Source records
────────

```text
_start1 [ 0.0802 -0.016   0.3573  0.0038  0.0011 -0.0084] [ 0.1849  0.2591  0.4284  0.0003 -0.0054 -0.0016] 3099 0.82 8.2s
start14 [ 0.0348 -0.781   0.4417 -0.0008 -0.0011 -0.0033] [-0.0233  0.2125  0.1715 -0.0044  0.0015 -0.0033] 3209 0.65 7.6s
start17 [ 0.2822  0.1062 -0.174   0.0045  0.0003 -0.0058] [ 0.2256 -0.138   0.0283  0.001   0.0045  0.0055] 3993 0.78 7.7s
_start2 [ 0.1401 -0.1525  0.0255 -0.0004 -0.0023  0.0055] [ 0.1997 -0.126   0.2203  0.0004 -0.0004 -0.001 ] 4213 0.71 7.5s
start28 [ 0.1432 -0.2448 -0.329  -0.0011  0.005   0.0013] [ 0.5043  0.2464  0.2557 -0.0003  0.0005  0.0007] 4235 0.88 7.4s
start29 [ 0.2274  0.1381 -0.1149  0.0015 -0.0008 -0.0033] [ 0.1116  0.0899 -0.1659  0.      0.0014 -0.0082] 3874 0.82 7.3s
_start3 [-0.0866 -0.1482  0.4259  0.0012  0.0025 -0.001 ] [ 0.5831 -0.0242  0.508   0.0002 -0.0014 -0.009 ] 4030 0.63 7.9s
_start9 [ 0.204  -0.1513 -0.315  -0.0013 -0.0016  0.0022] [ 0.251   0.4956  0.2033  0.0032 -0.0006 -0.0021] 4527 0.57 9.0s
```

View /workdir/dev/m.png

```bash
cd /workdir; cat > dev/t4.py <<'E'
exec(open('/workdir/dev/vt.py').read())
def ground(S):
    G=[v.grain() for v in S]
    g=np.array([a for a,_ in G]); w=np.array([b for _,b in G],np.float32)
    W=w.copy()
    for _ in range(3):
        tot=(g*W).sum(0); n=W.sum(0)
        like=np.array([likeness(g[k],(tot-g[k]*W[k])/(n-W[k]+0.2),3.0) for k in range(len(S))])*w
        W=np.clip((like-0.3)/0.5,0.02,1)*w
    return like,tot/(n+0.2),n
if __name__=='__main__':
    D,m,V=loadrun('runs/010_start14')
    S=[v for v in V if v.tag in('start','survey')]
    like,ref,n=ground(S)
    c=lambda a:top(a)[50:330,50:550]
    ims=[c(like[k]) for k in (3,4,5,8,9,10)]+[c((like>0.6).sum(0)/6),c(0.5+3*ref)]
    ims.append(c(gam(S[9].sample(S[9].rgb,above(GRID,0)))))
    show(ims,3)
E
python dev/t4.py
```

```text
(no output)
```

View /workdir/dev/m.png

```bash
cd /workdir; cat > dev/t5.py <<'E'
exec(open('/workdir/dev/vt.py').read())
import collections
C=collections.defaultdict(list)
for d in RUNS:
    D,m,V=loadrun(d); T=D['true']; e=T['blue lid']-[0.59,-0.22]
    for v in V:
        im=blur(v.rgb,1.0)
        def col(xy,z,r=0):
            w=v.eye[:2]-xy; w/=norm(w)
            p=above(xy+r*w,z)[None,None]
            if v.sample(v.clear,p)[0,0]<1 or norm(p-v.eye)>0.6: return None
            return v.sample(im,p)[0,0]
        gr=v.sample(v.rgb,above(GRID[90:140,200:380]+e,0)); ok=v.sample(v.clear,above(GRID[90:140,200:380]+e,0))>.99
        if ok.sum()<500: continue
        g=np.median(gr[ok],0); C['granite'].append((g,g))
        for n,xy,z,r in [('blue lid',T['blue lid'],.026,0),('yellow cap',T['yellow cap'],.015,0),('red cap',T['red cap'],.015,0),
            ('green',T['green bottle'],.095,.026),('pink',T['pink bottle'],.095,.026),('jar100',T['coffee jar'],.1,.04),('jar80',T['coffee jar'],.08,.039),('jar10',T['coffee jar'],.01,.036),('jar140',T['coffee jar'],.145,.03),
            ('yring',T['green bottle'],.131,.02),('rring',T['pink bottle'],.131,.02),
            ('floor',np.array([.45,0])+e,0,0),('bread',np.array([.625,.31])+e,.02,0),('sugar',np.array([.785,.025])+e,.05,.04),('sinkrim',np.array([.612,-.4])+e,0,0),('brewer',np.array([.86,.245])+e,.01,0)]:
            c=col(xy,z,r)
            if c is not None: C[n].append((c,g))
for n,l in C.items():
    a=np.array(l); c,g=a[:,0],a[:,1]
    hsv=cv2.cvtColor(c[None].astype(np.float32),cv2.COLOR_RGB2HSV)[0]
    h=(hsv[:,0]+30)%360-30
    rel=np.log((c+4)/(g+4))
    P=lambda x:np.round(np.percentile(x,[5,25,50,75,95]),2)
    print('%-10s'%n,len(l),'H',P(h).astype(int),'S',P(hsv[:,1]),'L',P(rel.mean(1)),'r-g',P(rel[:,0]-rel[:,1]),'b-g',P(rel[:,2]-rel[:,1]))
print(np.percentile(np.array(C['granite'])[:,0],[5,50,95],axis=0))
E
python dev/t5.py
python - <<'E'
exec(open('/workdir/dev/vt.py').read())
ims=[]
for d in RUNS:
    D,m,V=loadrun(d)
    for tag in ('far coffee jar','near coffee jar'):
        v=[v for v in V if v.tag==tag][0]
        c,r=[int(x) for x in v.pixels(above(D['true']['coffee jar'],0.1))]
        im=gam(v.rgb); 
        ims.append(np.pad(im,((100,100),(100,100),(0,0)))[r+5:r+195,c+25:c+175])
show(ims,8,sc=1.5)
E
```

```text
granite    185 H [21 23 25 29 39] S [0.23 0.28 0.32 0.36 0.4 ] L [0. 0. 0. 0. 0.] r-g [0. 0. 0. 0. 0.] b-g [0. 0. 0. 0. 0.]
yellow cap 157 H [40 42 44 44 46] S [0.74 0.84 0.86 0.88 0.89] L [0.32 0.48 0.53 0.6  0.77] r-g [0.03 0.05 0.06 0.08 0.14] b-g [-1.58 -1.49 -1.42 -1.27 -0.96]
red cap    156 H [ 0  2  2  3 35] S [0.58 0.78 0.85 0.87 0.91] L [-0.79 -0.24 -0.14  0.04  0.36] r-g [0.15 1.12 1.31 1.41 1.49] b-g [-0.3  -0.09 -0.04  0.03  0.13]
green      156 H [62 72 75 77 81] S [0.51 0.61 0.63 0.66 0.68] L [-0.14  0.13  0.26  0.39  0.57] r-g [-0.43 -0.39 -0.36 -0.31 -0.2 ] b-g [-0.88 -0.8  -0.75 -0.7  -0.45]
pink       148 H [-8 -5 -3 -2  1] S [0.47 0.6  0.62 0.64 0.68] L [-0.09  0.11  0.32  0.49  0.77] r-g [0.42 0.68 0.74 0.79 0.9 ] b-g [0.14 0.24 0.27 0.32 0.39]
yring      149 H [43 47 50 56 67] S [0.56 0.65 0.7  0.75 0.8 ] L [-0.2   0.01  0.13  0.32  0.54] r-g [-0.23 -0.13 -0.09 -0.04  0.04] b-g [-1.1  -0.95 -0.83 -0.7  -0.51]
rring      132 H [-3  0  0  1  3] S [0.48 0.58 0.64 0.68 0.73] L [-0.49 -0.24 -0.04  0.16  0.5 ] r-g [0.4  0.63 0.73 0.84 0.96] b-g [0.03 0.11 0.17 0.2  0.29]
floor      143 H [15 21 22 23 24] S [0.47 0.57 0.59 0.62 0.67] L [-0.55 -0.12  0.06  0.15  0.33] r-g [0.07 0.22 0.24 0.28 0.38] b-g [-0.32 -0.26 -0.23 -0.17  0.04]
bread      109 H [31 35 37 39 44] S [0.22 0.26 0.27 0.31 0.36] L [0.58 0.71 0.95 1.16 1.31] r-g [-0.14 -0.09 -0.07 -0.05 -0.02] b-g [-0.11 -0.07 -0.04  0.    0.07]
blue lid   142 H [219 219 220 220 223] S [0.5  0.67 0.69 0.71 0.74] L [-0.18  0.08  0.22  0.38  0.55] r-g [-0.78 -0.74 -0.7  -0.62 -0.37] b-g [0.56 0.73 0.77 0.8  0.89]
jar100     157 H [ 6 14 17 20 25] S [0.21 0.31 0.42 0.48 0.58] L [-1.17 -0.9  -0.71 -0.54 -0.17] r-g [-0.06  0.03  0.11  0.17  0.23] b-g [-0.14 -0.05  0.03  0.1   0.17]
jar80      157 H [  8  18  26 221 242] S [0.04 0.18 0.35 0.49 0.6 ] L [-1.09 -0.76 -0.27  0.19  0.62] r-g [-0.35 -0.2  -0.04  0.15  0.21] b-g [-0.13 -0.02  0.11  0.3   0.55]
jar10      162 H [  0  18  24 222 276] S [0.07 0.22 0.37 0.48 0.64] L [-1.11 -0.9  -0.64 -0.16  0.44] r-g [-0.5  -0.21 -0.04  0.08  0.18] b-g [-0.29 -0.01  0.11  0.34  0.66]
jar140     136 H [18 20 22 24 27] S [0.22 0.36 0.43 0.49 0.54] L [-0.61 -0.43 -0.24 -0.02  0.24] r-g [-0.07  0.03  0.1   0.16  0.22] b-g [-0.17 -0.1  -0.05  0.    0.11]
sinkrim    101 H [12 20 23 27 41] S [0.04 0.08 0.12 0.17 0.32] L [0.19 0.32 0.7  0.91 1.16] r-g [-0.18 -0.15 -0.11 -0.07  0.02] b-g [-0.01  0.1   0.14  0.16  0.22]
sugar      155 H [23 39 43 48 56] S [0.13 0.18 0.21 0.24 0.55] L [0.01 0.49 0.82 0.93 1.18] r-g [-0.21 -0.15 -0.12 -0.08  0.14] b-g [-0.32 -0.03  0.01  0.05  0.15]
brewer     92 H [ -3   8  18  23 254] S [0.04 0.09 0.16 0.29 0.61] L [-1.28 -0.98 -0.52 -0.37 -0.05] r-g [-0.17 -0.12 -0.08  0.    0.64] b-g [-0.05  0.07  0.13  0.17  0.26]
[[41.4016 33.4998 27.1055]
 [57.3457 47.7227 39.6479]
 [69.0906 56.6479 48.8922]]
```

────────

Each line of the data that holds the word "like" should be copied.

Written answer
        like=np.array([likeness(g[k],(tot-g[k]*W[k])/(n-W[k]+0.2),3.0) for k in range(len(S))])*w
        W=np.clip((like-0.3)/0.5,0.02,1)*w
    return like,tot/(n+0.2),n
    like,ref,n=ground(S)
    ims=[c(like[k]) for k in (3,4,5,8,9,10)]+[c((like>0.6).sum(0)/6),c(0.5+3*ref)]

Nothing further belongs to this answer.